Fractalkine/CX3CR1 signaling modulates synaptic pruning by microglia during postnatal development. (a) Microglial cells remove presynaptic elements by synaptic pruning at P5 in the retinogeniculate system. (a1) Low magnification electronic microscopy of microglia. Asterisks denote the nucleus and the cytoplasm is pseudocolored green. Scale bar = 1 μm. (a2) Magnified regions of (a1) (white box) demonstrating membrane-bound elements engulfed by microglia. Arrows designate elements containing presynaptic machinery (40 nm vesicles). The arrowhead designates engulfed material resembling juxtaposed postsynaptic elements. Scale bar = 100 nm. Adapted from [53]. (b) A transient increase in dendritic spine density was observed in CX3CR1 deficient (KO/KO) mice when compared with WT (+/+) littermates during the second postnatal week (^∗∗∗ p < 0.0001).

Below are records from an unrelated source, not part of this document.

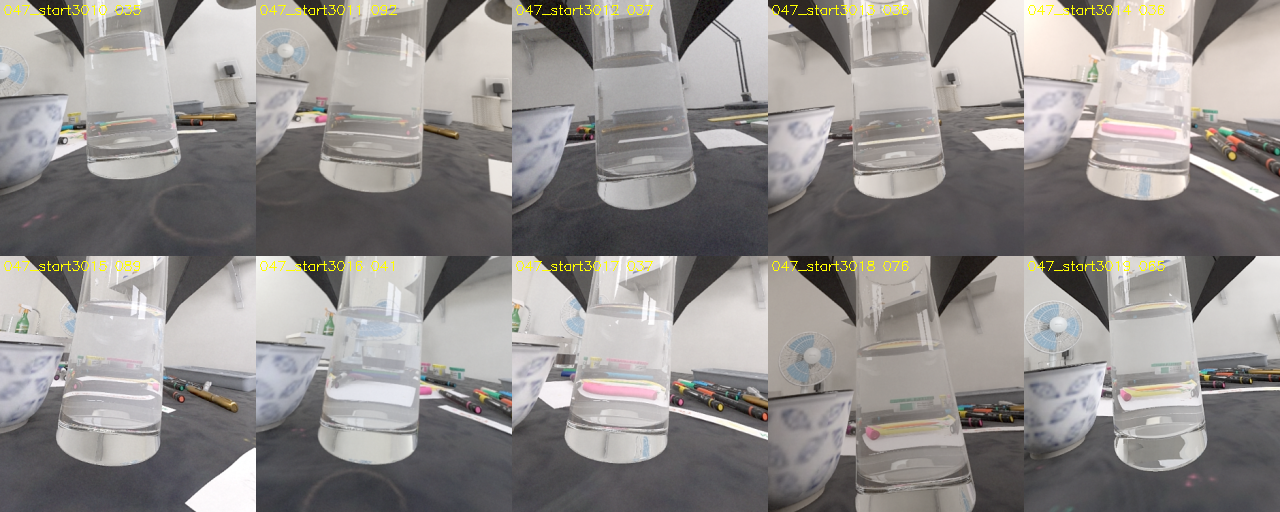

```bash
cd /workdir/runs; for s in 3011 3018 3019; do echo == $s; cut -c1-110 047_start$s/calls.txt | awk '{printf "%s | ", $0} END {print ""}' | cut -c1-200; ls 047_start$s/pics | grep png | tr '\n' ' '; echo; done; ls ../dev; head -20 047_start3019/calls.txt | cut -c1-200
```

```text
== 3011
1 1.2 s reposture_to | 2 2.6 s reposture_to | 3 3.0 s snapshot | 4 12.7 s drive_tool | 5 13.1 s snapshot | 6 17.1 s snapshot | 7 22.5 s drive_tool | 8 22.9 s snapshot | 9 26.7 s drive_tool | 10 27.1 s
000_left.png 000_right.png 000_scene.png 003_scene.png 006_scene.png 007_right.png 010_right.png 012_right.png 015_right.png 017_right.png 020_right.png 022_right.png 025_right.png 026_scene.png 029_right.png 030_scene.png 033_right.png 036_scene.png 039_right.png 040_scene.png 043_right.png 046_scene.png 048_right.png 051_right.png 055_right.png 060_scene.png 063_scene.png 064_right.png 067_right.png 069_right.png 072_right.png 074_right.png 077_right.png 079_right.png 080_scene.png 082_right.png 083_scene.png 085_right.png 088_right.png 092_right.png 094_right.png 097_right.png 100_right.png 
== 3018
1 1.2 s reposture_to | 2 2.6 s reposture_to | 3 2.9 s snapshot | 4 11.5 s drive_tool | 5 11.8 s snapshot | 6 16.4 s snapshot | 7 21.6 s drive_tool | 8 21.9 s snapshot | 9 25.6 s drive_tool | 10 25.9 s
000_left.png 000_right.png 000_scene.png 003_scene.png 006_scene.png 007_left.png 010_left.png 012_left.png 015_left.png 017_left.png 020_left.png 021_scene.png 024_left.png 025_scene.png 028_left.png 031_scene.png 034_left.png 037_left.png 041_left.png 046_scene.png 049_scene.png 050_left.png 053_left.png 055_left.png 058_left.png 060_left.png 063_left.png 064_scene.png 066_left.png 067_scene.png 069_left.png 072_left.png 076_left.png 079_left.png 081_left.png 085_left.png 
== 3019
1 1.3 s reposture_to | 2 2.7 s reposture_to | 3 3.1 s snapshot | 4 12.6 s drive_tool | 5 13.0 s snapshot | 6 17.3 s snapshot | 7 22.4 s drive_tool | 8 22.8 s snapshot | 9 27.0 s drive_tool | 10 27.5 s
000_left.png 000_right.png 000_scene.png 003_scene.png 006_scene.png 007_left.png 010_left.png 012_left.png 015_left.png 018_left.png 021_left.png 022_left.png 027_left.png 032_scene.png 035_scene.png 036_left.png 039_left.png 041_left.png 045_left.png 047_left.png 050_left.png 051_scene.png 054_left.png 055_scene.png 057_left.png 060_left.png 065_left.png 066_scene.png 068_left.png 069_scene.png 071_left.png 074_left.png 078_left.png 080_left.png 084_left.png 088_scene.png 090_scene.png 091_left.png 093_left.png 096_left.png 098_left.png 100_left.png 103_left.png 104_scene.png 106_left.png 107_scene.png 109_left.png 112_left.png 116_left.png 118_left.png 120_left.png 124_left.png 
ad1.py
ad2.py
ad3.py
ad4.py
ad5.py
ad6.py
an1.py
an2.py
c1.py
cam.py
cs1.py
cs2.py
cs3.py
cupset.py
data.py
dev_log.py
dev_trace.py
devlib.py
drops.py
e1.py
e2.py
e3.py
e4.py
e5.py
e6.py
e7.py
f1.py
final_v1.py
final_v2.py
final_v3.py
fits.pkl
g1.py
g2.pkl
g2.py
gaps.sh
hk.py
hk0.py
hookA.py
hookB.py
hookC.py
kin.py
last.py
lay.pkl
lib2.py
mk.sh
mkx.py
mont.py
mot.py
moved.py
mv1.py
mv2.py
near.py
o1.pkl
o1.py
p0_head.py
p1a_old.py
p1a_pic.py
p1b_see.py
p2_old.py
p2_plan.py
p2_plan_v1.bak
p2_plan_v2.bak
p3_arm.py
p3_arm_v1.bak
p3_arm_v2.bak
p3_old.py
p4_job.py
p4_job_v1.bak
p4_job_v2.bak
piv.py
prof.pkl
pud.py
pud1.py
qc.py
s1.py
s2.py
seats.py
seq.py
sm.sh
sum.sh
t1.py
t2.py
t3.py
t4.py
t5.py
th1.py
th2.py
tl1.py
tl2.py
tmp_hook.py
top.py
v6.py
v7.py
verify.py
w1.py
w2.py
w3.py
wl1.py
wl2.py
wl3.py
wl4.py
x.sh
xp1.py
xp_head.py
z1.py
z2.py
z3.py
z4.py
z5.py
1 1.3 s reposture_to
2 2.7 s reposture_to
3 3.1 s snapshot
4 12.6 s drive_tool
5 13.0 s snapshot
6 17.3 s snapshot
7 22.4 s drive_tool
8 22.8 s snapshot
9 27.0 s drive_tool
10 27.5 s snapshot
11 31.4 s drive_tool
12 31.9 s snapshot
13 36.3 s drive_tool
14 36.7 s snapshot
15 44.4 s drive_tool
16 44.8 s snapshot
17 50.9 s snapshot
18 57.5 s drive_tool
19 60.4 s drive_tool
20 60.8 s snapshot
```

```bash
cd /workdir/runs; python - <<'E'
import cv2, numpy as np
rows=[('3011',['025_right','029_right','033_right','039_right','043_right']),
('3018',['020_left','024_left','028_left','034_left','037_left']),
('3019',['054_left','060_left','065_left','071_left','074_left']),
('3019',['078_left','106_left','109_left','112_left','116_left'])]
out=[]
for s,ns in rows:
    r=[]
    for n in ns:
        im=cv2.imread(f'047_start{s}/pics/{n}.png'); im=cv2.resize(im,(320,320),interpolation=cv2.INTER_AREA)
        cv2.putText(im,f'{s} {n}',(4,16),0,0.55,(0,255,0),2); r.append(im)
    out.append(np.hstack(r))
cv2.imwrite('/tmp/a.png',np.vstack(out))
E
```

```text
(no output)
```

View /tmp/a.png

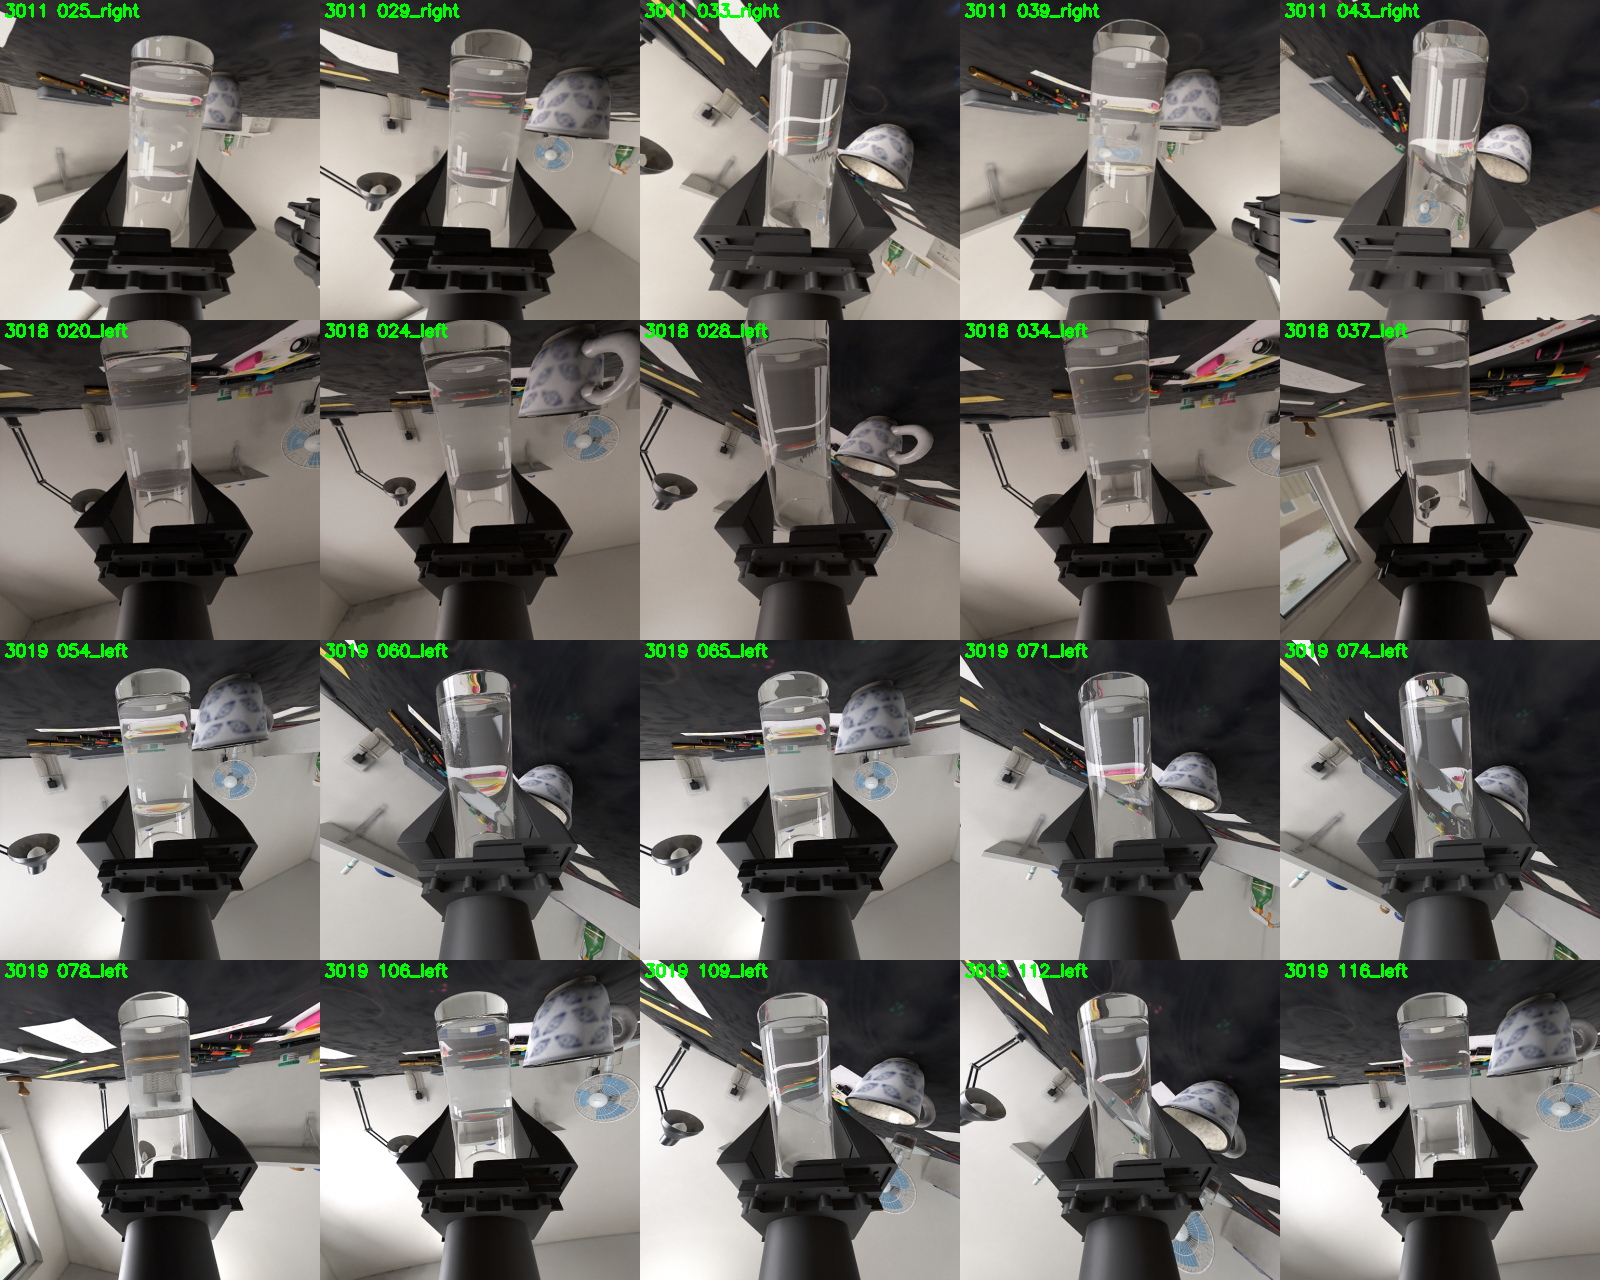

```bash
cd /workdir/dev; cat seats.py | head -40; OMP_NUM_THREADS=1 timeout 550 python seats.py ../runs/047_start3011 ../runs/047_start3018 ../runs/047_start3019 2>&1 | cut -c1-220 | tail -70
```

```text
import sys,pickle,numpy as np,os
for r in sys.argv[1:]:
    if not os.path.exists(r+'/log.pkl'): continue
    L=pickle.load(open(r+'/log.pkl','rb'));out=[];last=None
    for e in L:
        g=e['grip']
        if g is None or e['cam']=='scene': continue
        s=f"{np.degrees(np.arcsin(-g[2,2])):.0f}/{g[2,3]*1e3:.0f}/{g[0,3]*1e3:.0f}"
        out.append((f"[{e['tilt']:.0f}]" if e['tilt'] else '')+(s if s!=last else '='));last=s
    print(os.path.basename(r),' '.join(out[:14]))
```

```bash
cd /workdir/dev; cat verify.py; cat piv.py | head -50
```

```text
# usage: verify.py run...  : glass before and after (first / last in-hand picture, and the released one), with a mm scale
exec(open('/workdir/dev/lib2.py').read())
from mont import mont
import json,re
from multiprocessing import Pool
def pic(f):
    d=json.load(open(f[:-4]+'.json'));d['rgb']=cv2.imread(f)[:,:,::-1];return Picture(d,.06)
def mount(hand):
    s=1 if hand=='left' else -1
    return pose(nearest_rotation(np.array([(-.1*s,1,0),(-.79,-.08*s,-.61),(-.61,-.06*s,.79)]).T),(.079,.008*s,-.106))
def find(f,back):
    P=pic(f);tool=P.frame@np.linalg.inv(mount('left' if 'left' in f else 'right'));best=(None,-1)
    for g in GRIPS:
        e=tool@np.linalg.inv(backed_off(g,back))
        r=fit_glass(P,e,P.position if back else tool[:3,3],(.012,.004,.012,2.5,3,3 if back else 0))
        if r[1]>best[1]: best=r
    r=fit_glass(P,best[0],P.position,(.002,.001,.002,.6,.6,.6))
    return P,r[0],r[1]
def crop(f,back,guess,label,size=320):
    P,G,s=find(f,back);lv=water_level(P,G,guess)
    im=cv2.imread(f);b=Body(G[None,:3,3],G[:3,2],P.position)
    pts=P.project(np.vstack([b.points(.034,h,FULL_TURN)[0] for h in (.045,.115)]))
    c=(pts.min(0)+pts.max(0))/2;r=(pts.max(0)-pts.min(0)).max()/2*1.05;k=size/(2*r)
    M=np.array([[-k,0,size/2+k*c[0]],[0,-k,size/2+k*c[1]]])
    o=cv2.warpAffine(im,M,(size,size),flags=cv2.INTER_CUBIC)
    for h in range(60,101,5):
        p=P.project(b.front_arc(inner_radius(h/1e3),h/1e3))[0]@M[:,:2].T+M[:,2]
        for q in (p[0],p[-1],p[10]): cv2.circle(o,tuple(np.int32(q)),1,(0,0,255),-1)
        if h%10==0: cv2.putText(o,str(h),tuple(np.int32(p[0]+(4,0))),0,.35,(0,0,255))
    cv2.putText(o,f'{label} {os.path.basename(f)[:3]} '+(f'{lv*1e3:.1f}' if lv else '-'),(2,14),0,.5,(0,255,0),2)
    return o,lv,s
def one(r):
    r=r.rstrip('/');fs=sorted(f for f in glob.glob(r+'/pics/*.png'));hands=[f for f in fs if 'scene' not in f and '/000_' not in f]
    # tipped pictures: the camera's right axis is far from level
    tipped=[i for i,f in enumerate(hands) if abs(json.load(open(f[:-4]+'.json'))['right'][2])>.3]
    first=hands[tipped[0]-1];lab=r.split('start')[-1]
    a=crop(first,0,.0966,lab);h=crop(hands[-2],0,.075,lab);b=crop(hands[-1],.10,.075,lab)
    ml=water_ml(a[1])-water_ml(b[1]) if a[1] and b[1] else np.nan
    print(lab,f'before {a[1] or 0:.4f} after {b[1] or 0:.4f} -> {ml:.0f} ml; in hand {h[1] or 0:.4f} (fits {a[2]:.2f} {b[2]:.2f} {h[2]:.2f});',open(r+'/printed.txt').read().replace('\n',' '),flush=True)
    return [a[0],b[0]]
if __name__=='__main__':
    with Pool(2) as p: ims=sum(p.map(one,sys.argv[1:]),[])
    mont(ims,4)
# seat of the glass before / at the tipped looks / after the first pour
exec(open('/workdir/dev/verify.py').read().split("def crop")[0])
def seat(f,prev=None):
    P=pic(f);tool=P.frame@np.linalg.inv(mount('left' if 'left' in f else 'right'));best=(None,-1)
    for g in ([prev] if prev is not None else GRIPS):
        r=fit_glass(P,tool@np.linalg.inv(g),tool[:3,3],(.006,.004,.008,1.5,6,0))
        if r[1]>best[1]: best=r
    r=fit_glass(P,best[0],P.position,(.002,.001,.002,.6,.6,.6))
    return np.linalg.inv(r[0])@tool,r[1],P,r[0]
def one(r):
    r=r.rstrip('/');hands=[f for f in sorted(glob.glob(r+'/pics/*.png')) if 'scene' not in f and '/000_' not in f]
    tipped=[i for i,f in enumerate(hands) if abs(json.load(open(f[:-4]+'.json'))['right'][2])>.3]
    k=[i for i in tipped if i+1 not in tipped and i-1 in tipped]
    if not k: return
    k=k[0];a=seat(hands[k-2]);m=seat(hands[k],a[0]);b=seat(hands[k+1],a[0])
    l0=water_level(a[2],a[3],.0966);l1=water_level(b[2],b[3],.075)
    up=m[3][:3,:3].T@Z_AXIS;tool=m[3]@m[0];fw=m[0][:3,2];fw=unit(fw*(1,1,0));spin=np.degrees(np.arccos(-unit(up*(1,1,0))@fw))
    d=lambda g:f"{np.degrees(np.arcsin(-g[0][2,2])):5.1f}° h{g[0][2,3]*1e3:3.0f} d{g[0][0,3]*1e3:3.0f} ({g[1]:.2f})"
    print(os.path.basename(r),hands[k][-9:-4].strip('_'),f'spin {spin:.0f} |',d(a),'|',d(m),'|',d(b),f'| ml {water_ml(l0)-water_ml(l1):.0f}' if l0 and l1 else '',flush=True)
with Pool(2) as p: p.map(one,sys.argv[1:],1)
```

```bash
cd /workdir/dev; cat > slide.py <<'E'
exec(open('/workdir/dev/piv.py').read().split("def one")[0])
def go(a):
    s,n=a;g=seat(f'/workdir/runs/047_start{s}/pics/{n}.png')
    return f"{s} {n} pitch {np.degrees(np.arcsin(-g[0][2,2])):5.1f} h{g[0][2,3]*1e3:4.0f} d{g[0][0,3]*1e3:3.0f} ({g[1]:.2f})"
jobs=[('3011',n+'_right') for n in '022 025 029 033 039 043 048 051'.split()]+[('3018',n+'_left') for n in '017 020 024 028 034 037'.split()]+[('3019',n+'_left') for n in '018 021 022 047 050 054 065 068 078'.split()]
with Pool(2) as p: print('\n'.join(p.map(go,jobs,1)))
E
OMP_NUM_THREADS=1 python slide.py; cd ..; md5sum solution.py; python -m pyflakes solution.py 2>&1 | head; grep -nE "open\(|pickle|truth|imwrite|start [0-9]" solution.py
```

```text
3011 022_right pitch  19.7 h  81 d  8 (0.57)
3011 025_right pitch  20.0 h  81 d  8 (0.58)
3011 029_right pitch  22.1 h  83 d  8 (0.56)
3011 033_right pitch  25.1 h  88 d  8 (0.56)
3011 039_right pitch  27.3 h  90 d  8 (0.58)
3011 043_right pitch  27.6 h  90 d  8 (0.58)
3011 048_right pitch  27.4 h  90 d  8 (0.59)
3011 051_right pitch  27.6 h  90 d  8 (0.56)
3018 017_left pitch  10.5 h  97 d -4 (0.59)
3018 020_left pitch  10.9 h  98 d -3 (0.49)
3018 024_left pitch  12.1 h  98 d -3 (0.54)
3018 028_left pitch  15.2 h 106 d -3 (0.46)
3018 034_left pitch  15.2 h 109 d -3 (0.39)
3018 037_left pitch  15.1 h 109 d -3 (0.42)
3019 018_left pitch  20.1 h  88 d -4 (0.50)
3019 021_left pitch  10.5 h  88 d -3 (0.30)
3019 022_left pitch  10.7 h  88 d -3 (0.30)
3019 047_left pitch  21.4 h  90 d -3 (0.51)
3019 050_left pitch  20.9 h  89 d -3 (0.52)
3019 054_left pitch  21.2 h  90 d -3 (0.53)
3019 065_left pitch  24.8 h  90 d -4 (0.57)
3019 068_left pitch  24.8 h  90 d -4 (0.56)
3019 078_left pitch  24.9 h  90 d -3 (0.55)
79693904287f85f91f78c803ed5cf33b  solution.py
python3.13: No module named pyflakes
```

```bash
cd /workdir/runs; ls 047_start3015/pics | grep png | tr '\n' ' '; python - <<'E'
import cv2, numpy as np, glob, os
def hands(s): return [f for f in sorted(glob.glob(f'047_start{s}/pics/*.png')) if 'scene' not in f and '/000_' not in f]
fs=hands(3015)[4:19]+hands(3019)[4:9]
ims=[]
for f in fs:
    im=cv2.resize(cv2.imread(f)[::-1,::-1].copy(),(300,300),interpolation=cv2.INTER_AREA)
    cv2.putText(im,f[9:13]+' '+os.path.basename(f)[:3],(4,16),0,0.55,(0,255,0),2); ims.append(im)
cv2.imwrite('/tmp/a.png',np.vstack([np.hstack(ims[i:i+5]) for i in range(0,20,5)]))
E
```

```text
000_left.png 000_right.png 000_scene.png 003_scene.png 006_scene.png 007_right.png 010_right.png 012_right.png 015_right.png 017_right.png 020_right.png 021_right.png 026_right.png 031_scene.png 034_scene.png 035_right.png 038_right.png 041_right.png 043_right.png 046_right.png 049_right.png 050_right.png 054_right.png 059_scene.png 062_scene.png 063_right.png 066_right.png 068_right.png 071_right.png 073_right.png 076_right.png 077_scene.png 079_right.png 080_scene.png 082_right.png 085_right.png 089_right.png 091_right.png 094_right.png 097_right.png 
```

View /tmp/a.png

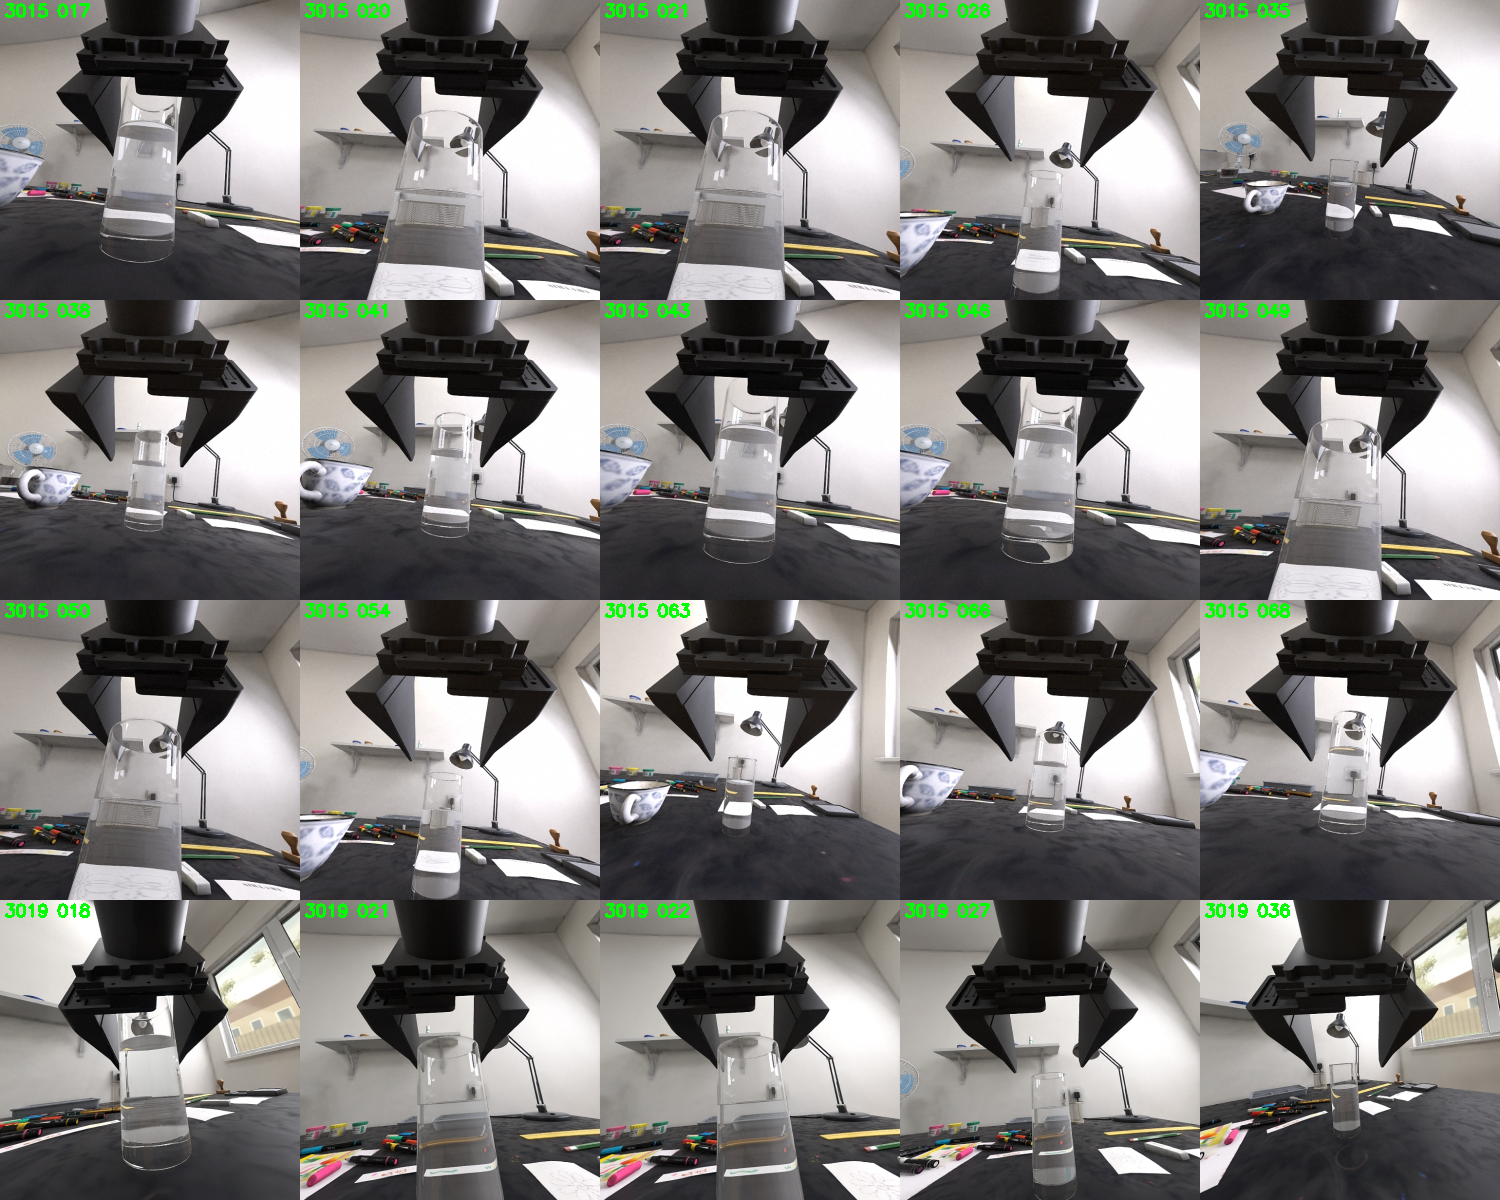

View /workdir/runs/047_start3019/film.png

This transient increase in dendritic spines number could result of a transient deficit of synaptic pruning. (c) Quantification of microglia nuclei in the CA1 stratum radiatum from the hippocampus revealed a transient decrease in microglia density in CX3CR1 deficient mice at P8, P15, and P28 compared with control littermates (^∗∗ p < 0.005). This decrease in microglia number in KO mice suggests a transient delayed microglia recruitment which can explain the transient deficit of synaptic pruning. ((b) and (c)) Adapted from [47].

Figure 3

Fractalkine/CX3CR1 signaling controls the recruitment of microglia and the functional maturation of thalamocortical synapses. (a) Drawing of the sensory system of vibrissae in rodents and link between the distribution of vibrissae and that of barrels in layer 4 somatosensory cortex. Adapted from [59]. ((b) and (c)) Microglia (green) distribution in the layer 4 of the somatosensory cortex during postnatal development in Cx3cr1 ^+/eGFP (b) and Cx3cr1 ^eGFP/eGFP (c) mice. At P5, microglial cells are exclusively located outside of the barrel centers which contain thalamocortical synapses (red, staining of thalamocortical axons). At P7, microglial cells start to invade the barrel centers in Cx3cr1 ^+/eGFP mice and this invasion is delayed in Cx3cr1 ^eGFP/eGFP mice. At P9, microglial cell distribution is similar for the two genotypes. Scale bar, 100 µm. (d) Relative change in the synaptic currents resulting of the activation of AMPA (α-amino-3-hydroxy-5-methyl-4-isoxazolepropionic acid) and NMDA (N-methyl-D-aspartate) postsynaptic receptors expressed at thalamocortical synapses between P5 and P9 in Cx3cr1 ^+/eGFP and Cx3cr1 ^eGFP/eGFP mice. Note that the AMPA/NMDA ratio increases between P5 and P9 in Cx3cr1 ^+/eGFP but not in Cx3cr1 ^eGFP/eGFP mice. ((b) and (c)) Adapted from [48].

Figure 4

Impaired microglia motility in developing CX3CR1 deficient mice. (a) Two-photon images in an acute slice of a P7 Cx3cr1 ^+/eGFP mouse showing the dynamics of microglial processes and soma after the insertion (at time 0 min, not shown) of a pipette (red dot) containing 2-MeSADP (100 µM). Yellow arrowheads indicate the soma of 2 microglial cells moving toward the pipette. Green arrow indicates a retracting process. Calibration bar is 10 µm. (b) Comparison of the mean velocity of microglia soma toward the 2-MeSADP-containing pipette for Cx3cr1 ^+/eGFP (50 cells, 6 experiments) Cx3cr1 ^+/eGFP (42 cells, 5 experiments) animals (^∗ p < 0.05, ^∗∗ p < 0.01, Mann-Whitney test).